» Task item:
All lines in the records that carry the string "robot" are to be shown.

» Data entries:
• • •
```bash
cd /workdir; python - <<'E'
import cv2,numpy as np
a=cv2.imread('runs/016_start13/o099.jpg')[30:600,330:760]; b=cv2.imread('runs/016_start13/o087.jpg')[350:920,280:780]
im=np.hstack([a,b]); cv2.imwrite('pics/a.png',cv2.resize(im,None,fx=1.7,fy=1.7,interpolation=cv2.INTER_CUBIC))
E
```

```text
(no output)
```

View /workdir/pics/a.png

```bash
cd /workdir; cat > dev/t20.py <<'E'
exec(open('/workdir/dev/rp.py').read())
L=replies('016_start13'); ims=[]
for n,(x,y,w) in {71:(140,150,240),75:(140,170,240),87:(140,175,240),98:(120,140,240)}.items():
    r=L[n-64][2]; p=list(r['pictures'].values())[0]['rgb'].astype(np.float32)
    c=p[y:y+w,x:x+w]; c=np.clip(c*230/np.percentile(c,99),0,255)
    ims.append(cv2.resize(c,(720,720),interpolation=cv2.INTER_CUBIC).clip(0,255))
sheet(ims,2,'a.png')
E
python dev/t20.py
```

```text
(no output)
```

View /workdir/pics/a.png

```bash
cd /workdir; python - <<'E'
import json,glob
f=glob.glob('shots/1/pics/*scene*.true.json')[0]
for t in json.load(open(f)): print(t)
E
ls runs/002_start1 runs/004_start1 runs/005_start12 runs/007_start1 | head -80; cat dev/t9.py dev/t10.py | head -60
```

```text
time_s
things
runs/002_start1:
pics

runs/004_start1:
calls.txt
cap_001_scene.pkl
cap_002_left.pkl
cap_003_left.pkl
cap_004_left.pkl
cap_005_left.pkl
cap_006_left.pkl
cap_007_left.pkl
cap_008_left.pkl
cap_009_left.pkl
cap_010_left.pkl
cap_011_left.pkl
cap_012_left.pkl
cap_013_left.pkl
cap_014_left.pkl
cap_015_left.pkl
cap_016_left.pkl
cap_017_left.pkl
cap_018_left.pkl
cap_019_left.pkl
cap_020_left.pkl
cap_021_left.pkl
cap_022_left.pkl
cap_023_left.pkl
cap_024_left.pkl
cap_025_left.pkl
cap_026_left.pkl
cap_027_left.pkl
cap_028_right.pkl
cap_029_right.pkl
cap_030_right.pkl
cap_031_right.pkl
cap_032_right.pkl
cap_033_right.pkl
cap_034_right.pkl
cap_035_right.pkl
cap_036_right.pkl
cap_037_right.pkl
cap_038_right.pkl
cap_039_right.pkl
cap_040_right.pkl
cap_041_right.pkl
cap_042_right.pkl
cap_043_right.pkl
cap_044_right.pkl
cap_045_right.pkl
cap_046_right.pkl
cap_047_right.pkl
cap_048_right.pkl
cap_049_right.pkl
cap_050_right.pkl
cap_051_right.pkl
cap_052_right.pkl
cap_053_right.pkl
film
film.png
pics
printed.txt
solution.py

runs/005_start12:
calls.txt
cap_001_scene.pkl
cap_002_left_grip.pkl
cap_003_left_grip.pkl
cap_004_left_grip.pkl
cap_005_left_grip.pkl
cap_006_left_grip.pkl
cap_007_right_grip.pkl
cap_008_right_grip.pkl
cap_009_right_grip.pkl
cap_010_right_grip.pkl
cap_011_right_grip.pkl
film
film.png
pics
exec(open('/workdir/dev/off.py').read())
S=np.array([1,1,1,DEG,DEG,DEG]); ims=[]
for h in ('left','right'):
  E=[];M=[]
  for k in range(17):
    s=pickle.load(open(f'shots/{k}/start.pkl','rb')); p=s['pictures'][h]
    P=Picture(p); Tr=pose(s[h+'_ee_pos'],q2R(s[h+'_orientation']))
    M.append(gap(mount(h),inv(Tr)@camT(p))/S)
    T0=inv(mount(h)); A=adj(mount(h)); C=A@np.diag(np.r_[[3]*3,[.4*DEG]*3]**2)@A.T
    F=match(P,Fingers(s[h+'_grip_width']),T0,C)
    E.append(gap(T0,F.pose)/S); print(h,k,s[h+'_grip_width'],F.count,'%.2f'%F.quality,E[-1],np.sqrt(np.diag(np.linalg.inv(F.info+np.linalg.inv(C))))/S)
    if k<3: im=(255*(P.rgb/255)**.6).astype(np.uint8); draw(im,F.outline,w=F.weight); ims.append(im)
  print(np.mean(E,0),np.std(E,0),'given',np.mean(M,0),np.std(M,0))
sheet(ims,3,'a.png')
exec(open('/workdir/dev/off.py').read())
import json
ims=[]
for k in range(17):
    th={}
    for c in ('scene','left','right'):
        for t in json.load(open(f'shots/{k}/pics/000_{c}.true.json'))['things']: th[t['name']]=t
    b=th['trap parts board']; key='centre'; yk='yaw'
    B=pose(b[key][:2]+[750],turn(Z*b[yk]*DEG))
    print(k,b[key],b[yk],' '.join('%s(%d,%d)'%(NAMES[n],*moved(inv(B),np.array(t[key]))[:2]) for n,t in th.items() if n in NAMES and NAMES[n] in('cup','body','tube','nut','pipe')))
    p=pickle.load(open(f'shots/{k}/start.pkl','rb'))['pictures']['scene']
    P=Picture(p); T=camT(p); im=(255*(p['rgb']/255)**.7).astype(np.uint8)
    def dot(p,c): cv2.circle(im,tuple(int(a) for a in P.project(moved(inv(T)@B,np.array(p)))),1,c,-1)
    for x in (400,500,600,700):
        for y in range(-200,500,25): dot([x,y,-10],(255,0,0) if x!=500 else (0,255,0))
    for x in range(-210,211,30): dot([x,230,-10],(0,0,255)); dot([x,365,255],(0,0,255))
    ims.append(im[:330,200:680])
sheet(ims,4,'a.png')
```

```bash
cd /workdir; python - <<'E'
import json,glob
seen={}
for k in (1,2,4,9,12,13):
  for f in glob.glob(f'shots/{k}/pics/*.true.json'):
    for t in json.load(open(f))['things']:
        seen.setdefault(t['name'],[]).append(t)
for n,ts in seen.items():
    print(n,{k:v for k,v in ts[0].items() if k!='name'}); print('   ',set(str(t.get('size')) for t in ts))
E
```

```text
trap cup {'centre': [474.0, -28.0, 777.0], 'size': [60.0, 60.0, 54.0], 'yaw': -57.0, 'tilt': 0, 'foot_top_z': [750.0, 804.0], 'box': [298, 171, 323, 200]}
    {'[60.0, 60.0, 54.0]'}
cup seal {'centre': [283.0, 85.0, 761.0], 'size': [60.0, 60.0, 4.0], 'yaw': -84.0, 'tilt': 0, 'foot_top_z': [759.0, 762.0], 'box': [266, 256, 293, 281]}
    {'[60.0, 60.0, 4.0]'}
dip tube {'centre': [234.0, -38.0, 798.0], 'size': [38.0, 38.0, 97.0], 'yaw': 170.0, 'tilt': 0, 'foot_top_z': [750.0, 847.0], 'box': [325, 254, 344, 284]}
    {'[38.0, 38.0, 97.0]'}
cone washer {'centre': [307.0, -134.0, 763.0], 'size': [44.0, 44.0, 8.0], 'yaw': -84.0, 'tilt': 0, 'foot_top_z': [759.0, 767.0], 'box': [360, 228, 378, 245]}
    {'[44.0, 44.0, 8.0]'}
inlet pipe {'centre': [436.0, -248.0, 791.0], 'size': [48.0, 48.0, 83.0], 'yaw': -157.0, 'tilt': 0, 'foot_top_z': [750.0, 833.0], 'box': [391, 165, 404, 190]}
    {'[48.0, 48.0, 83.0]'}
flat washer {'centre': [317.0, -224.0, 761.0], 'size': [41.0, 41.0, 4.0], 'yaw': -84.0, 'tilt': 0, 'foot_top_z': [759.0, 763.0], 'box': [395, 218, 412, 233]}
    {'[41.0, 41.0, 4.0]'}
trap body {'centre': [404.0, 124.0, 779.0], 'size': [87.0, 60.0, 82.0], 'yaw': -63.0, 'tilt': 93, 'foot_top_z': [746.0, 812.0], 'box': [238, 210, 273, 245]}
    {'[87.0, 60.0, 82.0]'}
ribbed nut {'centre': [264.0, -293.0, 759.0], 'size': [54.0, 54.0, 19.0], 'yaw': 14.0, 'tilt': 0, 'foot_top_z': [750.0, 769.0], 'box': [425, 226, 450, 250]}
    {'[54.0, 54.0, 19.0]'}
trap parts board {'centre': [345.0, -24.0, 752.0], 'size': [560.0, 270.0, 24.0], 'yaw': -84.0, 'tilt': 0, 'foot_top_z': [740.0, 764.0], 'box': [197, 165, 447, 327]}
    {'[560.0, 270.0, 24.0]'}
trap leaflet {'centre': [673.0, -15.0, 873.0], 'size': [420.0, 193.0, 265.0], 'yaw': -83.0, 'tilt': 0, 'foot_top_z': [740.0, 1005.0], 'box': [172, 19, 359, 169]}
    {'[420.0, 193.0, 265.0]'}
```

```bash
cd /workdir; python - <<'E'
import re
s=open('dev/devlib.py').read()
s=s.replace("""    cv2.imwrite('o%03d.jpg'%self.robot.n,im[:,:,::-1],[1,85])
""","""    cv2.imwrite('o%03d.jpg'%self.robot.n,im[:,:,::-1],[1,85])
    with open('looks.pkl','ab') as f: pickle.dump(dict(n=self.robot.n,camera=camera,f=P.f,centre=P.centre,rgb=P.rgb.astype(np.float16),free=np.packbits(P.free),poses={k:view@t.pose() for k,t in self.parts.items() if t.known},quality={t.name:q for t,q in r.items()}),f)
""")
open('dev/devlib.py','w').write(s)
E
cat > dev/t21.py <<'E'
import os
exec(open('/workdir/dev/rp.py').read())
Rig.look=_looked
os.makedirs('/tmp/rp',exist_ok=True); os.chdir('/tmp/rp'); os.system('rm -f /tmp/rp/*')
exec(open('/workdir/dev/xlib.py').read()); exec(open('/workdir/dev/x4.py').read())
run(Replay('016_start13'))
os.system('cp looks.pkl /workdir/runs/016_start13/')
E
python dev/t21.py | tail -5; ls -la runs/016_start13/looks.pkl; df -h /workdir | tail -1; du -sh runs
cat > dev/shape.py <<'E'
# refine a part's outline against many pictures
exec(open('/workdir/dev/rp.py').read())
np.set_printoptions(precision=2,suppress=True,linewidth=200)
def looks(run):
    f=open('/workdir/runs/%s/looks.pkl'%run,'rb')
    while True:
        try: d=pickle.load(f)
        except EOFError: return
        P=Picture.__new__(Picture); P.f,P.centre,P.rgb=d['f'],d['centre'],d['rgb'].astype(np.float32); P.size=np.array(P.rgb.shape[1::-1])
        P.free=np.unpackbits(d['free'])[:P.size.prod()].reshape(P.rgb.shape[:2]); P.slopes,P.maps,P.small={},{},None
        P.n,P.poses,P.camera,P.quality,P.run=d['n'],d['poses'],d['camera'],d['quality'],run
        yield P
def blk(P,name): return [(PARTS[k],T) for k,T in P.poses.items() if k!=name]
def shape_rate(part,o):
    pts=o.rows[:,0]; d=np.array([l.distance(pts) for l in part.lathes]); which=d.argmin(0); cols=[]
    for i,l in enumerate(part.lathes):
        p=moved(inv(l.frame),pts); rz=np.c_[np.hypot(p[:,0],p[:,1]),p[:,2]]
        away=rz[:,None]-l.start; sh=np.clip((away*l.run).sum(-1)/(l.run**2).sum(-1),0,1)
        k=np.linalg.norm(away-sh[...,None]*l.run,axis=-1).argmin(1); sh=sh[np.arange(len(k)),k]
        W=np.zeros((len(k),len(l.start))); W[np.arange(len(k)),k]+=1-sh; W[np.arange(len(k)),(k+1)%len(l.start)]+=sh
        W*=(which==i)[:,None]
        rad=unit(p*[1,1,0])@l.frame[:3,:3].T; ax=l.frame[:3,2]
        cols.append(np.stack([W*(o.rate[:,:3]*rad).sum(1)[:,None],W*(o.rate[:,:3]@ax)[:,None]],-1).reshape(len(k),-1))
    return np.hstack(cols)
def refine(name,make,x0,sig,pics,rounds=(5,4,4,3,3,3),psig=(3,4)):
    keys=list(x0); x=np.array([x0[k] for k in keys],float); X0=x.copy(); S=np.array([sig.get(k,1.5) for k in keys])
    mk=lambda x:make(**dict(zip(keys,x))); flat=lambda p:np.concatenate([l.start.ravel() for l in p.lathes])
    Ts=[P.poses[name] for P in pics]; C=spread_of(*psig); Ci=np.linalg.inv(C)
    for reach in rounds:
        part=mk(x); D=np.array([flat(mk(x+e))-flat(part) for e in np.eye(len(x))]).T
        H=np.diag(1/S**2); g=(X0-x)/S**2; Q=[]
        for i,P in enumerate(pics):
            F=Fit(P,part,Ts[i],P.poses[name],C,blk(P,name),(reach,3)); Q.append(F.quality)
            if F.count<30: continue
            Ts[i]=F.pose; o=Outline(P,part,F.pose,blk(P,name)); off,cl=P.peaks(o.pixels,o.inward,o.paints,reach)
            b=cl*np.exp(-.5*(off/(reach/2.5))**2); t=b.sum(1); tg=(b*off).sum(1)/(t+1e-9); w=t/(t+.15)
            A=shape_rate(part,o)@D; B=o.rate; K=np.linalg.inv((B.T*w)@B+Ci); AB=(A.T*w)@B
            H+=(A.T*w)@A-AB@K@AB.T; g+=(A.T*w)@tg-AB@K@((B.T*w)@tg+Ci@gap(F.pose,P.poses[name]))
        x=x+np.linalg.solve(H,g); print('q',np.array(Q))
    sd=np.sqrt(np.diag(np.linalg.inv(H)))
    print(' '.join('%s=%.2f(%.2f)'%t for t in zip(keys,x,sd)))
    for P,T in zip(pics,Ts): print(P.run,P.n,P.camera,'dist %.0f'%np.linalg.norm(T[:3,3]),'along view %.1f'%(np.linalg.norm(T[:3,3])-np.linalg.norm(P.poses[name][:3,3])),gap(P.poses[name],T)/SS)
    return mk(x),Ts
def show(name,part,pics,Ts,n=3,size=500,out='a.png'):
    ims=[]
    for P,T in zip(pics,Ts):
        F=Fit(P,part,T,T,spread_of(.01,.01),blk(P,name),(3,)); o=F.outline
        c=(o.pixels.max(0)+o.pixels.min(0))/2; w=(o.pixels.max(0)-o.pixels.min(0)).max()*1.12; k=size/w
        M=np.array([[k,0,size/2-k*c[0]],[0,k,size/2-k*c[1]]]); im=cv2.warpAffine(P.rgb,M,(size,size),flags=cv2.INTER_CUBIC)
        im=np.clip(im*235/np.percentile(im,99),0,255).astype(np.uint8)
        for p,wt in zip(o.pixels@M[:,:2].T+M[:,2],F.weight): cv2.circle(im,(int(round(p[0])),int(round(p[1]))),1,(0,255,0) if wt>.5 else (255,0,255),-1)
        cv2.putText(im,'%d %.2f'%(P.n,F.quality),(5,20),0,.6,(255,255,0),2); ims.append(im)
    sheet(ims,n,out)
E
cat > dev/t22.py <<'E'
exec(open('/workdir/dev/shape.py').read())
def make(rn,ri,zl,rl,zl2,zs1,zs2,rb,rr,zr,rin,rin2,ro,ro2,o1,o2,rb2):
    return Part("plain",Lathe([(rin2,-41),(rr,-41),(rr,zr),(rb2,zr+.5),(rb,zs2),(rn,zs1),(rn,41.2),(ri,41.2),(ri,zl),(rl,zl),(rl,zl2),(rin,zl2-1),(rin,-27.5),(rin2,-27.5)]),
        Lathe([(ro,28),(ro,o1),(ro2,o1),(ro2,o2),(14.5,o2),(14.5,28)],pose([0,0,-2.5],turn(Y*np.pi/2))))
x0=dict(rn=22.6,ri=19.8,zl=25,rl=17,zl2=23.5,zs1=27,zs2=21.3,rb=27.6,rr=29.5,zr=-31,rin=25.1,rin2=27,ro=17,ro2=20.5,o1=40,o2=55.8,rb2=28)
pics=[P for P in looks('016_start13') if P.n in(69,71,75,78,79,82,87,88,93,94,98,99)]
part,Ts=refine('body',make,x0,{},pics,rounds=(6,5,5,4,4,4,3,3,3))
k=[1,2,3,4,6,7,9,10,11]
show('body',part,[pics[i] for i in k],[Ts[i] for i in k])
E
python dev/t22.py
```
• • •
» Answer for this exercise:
s=s.replace("""    cv2.imwrite('o%03d.jpg'%self.robot.n,im[:,:,::-1],[1,85])
""","""    cv2.imwrite('o%03d.jpg'%self.robot.n,im[:,:,::-1],[1,85])
    with open('looks.pkl','ab') as f: pickle.dump(dict(n=self.robot.n,camera=camera,f=P.f,centre=P.centre,rgb=P.rgb.astype(np.float16),free=np.packbits(P.free),poses={k:view@t.pose() for k,t in self.parts.items() if t.known},quality={t.name:q for t,q in r.items()}),f)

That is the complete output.